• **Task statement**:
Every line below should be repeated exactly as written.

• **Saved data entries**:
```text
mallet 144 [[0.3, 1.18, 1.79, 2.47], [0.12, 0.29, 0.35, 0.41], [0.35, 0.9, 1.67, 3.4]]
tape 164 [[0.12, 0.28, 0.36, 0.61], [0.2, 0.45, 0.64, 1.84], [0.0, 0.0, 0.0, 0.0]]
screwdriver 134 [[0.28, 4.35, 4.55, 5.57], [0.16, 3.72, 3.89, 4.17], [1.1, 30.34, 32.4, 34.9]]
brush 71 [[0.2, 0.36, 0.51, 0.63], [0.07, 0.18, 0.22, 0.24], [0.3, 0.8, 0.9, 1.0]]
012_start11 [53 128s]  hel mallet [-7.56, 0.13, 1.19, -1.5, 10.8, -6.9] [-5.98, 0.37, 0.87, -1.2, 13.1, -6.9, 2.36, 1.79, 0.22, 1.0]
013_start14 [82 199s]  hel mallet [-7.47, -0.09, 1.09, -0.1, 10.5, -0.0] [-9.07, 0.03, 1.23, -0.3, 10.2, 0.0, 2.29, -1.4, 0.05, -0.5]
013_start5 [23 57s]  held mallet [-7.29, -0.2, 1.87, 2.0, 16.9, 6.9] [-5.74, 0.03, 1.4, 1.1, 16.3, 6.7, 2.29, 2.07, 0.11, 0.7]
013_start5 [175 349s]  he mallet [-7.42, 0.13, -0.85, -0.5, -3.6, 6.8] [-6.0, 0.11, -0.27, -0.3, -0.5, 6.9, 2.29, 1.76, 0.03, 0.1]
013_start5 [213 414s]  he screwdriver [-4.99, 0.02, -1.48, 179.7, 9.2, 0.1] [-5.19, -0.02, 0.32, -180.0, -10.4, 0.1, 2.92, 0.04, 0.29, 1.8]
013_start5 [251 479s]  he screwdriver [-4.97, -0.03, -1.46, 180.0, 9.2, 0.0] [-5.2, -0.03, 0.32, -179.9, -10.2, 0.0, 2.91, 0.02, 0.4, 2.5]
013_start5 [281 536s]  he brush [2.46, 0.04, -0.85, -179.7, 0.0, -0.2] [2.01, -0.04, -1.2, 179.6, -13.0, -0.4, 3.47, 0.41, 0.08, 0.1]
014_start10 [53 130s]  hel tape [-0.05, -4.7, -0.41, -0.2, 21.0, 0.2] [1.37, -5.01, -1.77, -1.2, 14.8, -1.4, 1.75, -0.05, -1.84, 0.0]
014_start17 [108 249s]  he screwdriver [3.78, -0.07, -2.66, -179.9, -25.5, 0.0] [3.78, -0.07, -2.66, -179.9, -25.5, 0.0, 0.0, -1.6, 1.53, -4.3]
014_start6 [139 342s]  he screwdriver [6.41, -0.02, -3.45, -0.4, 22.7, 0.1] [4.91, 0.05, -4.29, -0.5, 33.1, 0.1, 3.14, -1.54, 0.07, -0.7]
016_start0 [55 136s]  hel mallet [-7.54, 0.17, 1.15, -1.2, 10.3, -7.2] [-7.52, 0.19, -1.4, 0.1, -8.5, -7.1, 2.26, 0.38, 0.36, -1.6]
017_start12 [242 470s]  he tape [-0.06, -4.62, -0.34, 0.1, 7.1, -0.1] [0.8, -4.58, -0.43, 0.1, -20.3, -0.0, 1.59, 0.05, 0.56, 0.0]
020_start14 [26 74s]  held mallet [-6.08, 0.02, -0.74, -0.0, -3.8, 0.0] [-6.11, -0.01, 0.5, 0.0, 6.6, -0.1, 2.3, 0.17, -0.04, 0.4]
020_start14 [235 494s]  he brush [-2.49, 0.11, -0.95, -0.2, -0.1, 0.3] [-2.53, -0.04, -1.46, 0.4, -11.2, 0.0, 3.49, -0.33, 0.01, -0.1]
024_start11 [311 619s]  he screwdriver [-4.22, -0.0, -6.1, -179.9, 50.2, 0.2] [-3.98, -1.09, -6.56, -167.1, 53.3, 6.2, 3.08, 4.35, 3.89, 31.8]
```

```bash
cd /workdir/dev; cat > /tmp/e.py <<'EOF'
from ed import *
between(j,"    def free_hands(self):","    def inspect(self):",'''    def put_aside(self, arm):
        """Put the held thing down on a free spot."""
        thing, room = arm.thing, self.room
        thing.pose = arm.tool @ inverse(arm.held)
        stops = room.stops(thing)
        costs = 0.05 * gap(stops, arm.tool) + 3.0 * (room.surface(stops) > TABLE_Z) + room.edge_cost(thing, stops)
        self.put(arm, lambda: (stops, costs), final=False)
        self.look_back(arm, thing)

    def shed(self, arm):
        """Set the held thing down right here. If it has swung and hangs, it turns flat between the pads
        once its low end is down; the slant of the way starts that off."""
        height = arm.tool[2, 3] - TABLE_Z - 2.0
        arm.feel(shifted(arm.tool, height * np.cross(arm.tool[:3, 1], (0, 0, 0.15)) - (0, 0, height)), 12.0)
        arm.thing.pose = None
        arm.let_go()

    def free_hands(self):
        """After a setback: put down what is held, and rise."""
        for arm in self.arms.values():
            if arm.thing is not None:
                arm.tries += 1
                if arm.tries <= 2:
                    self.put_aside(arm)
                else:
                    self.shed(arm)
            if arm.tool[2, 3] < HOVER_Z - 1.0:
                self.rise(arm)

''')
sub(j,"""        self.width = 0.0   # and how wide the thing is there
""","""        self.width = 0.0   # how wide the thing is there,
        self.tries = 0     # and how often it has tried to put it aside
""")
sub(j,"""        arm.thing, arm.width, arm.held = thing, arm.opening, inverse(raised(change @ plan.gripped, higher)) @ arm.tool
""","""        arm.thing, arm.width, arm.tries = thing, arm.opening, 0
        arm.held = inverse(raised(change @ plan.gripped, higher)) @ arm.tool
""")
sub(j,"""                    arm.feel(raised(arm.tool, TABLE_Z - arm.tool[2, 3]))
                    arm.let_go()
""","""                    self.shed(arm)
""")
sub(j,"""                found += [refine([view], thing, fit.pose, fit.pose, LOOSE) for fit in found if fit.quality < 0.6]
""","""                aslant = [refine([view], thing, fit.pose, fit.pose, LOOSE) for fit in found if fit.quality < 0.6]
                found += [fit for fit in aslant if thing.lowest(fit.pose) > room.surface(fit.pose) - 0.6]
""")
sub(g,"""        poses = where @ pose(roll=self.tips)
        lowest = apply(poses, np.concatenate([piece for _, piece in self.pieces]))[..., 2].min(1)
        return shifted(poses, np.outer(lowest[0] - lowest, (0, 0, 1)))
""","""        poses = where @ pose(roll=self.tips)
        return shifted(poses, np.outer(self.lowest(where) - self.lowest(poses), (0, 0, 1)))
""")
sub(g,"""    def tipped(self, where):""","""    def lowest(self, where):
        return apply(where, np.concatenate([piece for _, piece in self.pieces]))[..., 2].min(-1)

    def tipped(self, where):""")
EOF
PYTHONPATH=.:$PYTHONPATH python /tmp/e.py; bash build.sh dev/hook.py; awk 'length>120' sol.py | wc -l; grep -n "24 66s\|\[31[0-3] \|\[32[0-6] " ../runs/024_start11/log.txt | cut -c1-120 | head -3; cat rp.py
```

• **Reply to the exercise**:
```text
mallet 144 [[0.3, 1.18, 1.79, 2.47], [0.12, 0.29, 0.35, 0.41], [0.35, 0.9, 1.67, 3.4]]
tape 164 [[0.12, 0.28, 0.36, 0.61], [0.2, 0.45, 0.64, 1.84], [0.0, 0.0, 0.0, 0.0]]
screwdriver 134 [[0.28, 4.35, 4.55, 5.57], [0.16, 3.72, 3.89, 4.17], [1.1, 30.34, 32.4, 34.9]]
brush 71 [[0.2, 0.36, 0.51, 0.63], [0.07, 0.18, 0.22, 0.24], [0.3, 0.8, 0.9, 1.0]]
012_start11 [53 128s]  hel mallet [-7.56, 0.13, 1.19, -1.5, 10.8, -6.9] [-5.98, 0.37, 0.87, -1.2, 13.1, -6.9, 2.36, 1.79, 0.22, 1.0]
013_start14 [82 199s]  hel mallet [-7.47, -0.09, 1.09, -0.1, 10.5, -0.0] [-9.07, 0.03, 1.23, -0.3, 10.2, 0.0, 2.29, -1.4, 0.05, -0.5]
013_start5 [23 57s]  held mallet [-7.29, -0.2, 1.87, 2.0, 16.9, 6.9] [-5.74, 0.03, 1.4, 1.1, 16.3, 6.7, 2.29, 2.07, 0.11, 0.7]
013_start5 [175 349s]  he mallet [-7.42, 0.13, -0.85, -0.5, -3.6, 6.8] [-6.0, 0.11, -0.27, -0.3, -0.5, 6.9, 2.29, 1.76, 0.03, 0.1]
013_start5 [213 414s]  he screwdriver [-4.99, 0.02, -1.48, 179.7, 9.2, 0.1] [-5.19, -0.02, 0.32, -180.0, -10.4, 0.1, 2.92, 0.04, 0.29, 1.8]
013_start5 [251 479s]  he screwdriver [-4.97, -0.03, -1.46, 180.0, 9.2, 0.0] [-5.2, -0.03, 0.32, -179.9, -10.2, 0.0, 2.91, 0.02, 0.4, 2.5]
013_start5 [281 536s]  he brush [2.46, 0.04, -0.85, -179.7, 0.0, -0.2] [2.01, -0.04, -1.2, 179.6, -13.0, -0.4, 3.47, 0.41, 0.08, 0.1]
014_start10 [53 130s]  hel tape [-0.05, -4.7, -0.41, -0.2, 21.0, 0.2] [1.37, -5.01, -1.77, -1.2, 14.8, -1.4, 1.75, -0.05, -1.84, 0.0]
014_start17 [108 249s]  he screwdriver [3.78, -0.07, -2.66, -179.9, -25.5, 0.0] [3.78, -0.07, -2.66, -179.9, -25.5, 0.0, 0.0, -1.6, 1.53, -4.3]
014_start6 [139 342s]  he screwdriver [6.41, -0.02, -3.45, -0.4, 22.7, 0.1] [4.91, 0.05, -4.29, -0.5, 33.1, 0.1, 3.14, -1.54, 0.07, -0.7]
016_start0 [55 136s]  hel mallet [-7.54, 0.17, 1.15, -1.2, 10.3, -7.2] [-7.52, 0.19, -1.4, 0.1, -8.5, -7.1, 2.26, 0.38, 0.36, -1.6]
017_start12 [242 470s]  he tape [-0.06, -4.62, -0.34, 0.1, 7.1, -0.1] [0.8, -4.58, -0.43, 0.1, -20.3, -0.0, 1.59, 0.05, 0.56, 0.0]
020_start14 [26 74s]  held mallet [-6.08, 0.02, -0.74, -0.0, -3.8, 0.0] [-6.11, -0.01, 0.5, 0.0, 6.6, -0.1, 2.3, 0.17, -0.04, 0.4]
020_start14 [235 494s]  he brush [-2.49, 0.11, -0.95, -0.2, -0.1, 0.3] [-2.53, -0.04, -1.46, 0.4, -11.2, 0.0, 3.49, -0.33, 0.01, -0.1]
024_start11 [311 619s]  he screwdriver [-4.22, -0.0, -6.1, -179.9, 50.2, 0.2] [-3.98, -1.09, -6.56, -167.1, 53.3, 6.2, 3.08, 4.35, 3.89, 31.8]
```

```bash
cd /workdir/dev; cat > /tmp/e.py <<'EOF'
from ed import *
between(j,"    def free_hands(self):","    def inspect(self):",'''    def put_aside(self, arm):
        """Put the held thing down on a free spot."""
        thing, room = arm.thing, self.room
        thing.pose = arm.tool @ inverse(arm.held)
        stops = room.stops(thing)
        costs = 0.05 * gap(stops, arm.tool) + 3.0 * (room.surface(stops) > TABLE_Z) + room.edge_cost(thing, stops)
        self.put(arm, lambda: (stops, costs), final=False)
        self.look_back(arm, thing)

    def shed(self, arm):
        """Set the held thing down right here. If it has swung and hangs, it turns flat between the pads
        once its low end is down; the slant of the way starts that off."""
        height = arm.tool[2, 3] - TABLE_Z - 2.0
        arm.feel(shifted(arm.tool, height * np.cross(arm.tool[:3, 1], (0, 0, 0.15)) - (0, 0, height)), 12.0)
        arm.thing.pose = None
        arm.let_go()

    def free_hands(self):
        """After a setback: put down what is held, and rise."""
        for arm in self.arms.values():
            if arm.thing is not None:
                arm.tries += 1
                if arm.tries <= 2:
                    self.put_aside(arm)
                else:
                    self.shed(arm)
            if arm.tool[2, 3] < HOVER_Z - 1.0:
                self.rise(arm)

''')
sub(j,"""        self.width = 0.0   # and how wide the thing is there
""","""        self.width = 0.0   # how wide the thing is there,
        self.tries = 0     # and how often it has tried to put it aside
""")
sub(j,"""        arm.thing, arm.width, arm.held = thing, arm.opening, inverse(raised(change @ plan.gripped, higher)) @ arm.tool
""","""        arm.thing, arm.width, arm.tries = thing, arm.opening, 0
        arm.held = inverse(raised(change @ plan.gripped, higher)) @ arm.tool
""")
sub(j,"""                    arm.feel(raised(arm.tool, TABLE_Z - arm.tool[2, 3]))
                    arm.let_go()
""","""                    self.shed(arm)
""")
sub(j,"""                found += [refine([view], thing, fit.pose, fit.pose, LOOSE) for fit in found if fit.quality < 0.6]
""","""                aslant = [refine([view], thing, fit.pose, fit.pose, LOOSE) for fit in found if fit.quality < 0.6]
                found += [fit for fit in aslant if thing.lowest(fit.pose) > room.surface(fit.pose) - 0.6]
""")
sub(g,"""        poses = where @ pose(roll=self.tips)
        lowest = apply(poses, np.concatenate([piece for _, piece in self.pieces]))[..., 2].min(1)
        return shifted(poses, np.outer(lowest[0] - lowest, (0, 0, 1)))
""","""        poses = where @ pose(roll=self.tips)
        return shifted(poses, np.outer(self.lowest(where) - self.lowest(poses), (0, 0, 1)))
""")
sub(g,"""    def tipped(self, where):""","""    def lowest(self, where):
        return apply(where, np.concatenate([piece for _, piece in self.pieces]))[..., 2].min(-1)

    def tipped(self, where):""")
EOF
PYTHONPATH=.:$PYTHONPATH python /tmp/e.py; bash build.sh dev/hook.py; awk 'length>120' sol.py | wc -l; grep -n "24 66s\|\[31[0-3] \|\[32[0-6] " ../runs/024_start11/log.txt | cut -c1-120 | head -3; cat rp.py
```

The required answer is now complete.